Het CofI model is een op het sociaal constructivisme gebaseerd model dat leren ziet als een proces van kennis- en betekenisconstructie op basis van samen leren, interactie en dialoog (Garisson et al., 1999; Fiock, 2020). Een proces van “Inquiry” (onderzoekend leren) vormt de kern om tot kennisconstructie en hogere orde leren te komen. Reflectie en interactie zijn daarbij de kernelementen. Volgens de bedenkers van het CofI model biedt juist de online leeromgeving kansen om de kernelementen van reflectie en interactie te versterken en een krachtigere leerervaring te creëren.
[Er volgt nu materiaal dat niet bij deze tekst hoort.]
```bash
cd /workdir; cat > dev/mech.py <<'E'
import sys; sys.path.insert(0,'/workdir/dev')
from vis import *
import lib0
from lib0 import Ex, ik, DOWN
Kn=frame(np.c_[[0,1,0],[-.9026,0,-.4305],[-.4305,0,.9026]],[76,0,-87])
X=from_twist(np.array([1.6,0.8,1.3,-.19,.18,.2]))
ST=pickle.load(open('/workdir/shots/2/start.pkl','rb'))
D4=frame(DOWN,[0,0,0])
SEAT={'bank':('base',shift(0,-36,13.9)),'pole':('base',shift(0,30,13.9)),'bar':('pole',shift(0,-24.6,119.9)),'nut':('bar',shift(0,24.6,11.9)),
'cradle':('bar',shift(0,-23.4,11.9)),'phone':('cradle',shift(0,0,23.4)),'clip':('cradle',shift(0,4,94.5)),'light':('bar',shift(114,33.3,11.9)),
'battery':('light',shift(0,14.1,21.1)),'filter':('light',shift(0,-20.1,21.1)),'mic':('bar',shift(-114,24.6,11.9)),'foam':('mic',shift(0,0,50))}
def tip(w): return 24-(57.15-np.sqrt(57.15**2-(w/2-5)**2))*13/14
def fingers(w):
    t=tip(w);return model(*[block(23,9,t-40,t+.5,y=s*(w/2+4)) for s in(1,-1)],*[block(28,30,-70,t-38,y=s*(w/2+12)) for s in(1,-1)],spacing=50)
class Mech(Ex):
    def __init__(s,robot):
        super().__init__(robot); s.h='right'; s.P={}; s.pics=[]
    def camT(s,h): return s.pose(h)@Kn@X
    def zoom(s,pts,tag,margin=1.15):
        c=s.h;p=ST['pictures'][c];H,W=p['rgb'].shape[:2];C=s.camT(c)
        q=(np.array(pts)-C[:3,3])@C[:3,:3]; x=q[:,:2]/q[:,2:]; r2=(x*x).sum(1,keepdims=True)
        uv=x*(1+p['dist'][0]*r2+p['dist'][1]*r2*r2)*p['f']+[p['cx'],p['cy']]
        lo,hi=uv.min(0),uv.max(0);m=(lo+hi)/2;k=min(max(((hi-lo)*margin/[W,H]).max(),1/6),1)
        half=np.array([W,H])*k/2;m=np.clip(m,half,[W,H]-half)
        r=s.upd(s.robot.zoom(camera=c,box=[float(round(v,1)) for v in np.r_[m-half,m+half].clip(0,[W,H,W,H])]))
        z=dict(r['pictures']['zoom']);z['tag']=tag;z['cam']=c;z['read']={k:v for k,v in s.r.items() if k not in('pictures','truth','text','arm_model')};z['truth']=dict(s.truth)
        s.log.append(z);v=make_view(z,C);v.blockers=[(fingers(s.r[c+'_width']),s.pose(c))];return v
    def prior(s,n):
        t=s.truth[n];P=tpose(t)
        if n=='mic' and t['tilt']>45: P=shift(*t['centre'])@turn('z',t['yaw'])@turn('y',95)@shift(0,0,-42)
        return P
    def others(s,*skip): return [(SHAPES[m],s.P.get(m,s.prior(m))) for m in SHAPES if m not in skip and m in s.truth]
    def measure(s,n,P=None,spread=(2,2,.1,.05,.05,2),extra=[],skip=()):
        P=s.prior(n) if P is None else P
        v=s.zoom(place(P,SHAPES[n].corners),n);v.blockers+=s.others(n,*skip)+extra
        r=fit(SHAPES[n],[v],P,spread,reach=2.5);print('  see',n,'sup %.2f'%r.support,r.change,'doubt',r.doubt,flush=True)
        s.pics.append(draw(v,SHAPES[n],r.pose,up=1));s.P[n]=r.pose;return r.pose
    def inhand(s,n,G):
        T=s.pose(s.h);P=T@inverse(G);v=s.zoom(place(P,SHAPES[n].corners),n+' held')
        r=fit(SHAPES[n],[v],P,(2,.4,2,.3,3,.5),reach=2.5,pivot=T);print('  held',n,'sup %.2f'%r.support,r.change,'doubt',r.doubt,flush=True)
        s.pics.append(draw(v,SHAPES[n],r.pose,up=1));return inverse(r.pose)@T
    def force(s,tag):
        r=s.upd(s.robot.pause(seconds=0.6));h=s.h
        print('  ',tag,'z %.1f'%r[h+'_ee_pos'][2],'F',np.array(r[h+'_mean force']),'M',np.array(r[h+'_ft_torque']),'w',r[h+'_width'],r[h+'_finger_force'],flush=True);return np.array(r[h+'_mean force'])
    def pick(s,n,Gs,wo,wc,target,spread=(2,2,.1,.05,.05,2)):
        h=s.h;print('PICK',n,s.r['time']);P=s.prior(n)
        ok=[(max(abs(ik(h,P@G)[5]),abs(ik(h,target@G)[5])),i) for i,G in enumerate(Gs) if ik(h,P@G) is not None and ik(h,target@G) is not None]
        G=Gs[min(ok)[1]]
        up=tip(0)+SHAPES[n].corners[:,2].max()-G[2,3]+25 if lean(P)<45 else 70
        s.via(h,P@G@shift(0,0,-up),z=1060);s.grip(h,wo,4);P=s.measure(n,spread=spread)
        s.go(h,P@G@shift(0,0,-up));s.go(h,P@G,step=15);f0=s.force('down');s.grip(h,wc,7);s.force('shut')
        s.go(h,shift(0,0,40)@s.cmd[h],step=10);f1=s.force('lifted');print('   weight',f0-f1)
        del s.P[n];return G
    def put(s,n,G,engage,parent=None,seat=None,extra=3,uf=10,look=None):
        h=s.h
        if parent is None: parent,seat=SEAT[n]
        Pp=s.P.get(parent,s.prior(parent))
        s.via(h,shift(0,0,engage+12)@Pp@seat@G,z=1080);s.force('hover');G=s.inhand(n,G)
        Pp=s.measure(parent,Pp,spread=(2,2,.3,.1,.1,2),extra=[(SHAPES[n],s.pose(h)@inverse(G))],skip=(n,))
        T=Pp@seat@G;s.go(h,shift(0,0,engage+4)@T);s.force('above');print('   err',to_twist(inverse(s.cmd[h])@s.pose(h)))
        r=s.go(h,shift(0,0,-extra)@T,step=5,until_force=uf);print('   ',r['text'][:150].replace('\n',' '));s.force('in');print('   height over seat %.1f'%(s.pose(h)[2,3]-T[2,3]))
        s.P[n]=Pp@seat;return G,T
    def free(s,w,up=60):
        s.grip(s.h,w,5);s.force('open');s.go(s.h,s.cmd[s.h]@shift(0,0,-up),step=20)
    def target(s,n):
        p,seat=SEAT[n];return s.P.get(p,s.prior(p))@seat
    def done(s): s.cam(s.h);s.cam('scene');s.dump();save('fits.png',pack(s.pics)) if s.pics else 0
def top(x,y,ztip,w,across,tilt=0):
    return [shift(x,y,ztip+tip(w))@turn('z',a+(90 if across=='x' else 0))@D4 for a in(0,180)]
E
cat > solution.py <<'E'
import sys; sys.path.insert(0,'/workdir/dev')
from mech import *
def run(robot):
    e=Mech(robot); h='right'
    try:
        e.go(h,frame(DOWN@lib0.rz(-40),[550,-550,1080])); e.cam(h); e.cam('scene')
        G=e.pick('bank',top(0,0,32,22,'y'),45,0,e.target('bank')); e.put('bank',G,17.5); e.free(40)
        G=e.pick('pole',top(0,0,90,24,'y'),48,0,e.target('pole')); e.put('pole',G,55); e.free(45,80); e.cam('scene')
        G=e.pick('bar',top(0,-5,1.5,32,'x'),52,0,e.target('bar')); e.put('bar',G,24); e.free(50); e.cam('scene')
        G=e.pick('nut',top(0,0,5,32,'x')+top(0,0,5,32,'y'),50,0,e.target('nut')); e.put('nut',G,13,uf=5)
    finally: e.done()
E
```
Volgens het CofI model dient aan de volgende drie “presences” aandacht te worden besteed om tot een productieve CofI te komen in het onderwijs:
Social Presence: gaat over het ontwerpen, onderhouden en versterken van een veilige leeromgeving waarin vanuit vertrouwen en open communicatie wordt samen geleerd. Relevante aspecten zijn dat studenten zich vrij voelen om zich te uiten (open communicatie), groepscohesie en emotionele binding.
Cognitive Presence: gaat feitelijk over het rondmaken van een leercyclus die leidt tot kennis- en betekenisconstructie gericht op het verwerven van leeruitkomsten. Binnen het CofI model gaat dat met name over “onderzoekend leren” (inquiry) en als cognitief script voor het leerproces wordt het Practical Inquiry Model gehanteerd. Belangrijk is om in het ontwerp en uitvoering van het onderwijs studenten te stimuleren deze leercyclus van Practical Inquiry volledig rond te maken en te herhalen.
Teaching Presence: Het gaat over het ontwerpen, faciliteren en richting geven aan social presence (veilige leeromgeving, groepscohesie, binding) en cognitive presence (rondmaken van de leercylcus / stimuleren van de voortgang van het inquiry proces). Feitelijk gaat het hier om je onderwijsontwerp en didactiek en waarop die gericht moet zijn. Hoe wordt het leren effectief uitgelokt, begeleid en ondersteund? Dit laatste vinden we een sterk handvat voor de praktijk.
Naar onze mening zouden er ook andere modellen invulling kunnen geven aan de cognitive presence. Immers, er zijn meerdere vormen van leren en vraag is op welke vorm je meer of minder accent legt. Het Practical Inquiry Model is wel gevarieerd doordat het verschillende typen van leren bevat (niet alleen inquiry, zie ook de 6 learning types van Laurillard). Het is wel belangrijk daarbij dat docenten een gedeeld idee hebben van wat leren is en hoe ze dit willen stimuleren, zodat ze ook doelgericht kunnen stimuleren tot het rondmaken van een dergelijk proces of cyclus. Een model of cognitief script zoals het practical inquiry model kan dan een sterk handvat zijn.
In een blended of online setting lijken de accenten van wat belangrijk is qua ontwerp en didactiek te verschuiven. De coronacrisis en daarbij het wegvallen van het fysieke onderwijs en sterke focus op online leren maakt ons bewust van het feit dat groepsbinding belangrijk is en we zoeken naar vormen om dit anders of beter vorm te geven. Ook appelleert het leren online aan nieuwe rollen, denk bijvoorbeeld aan de rol van de docent als moderator.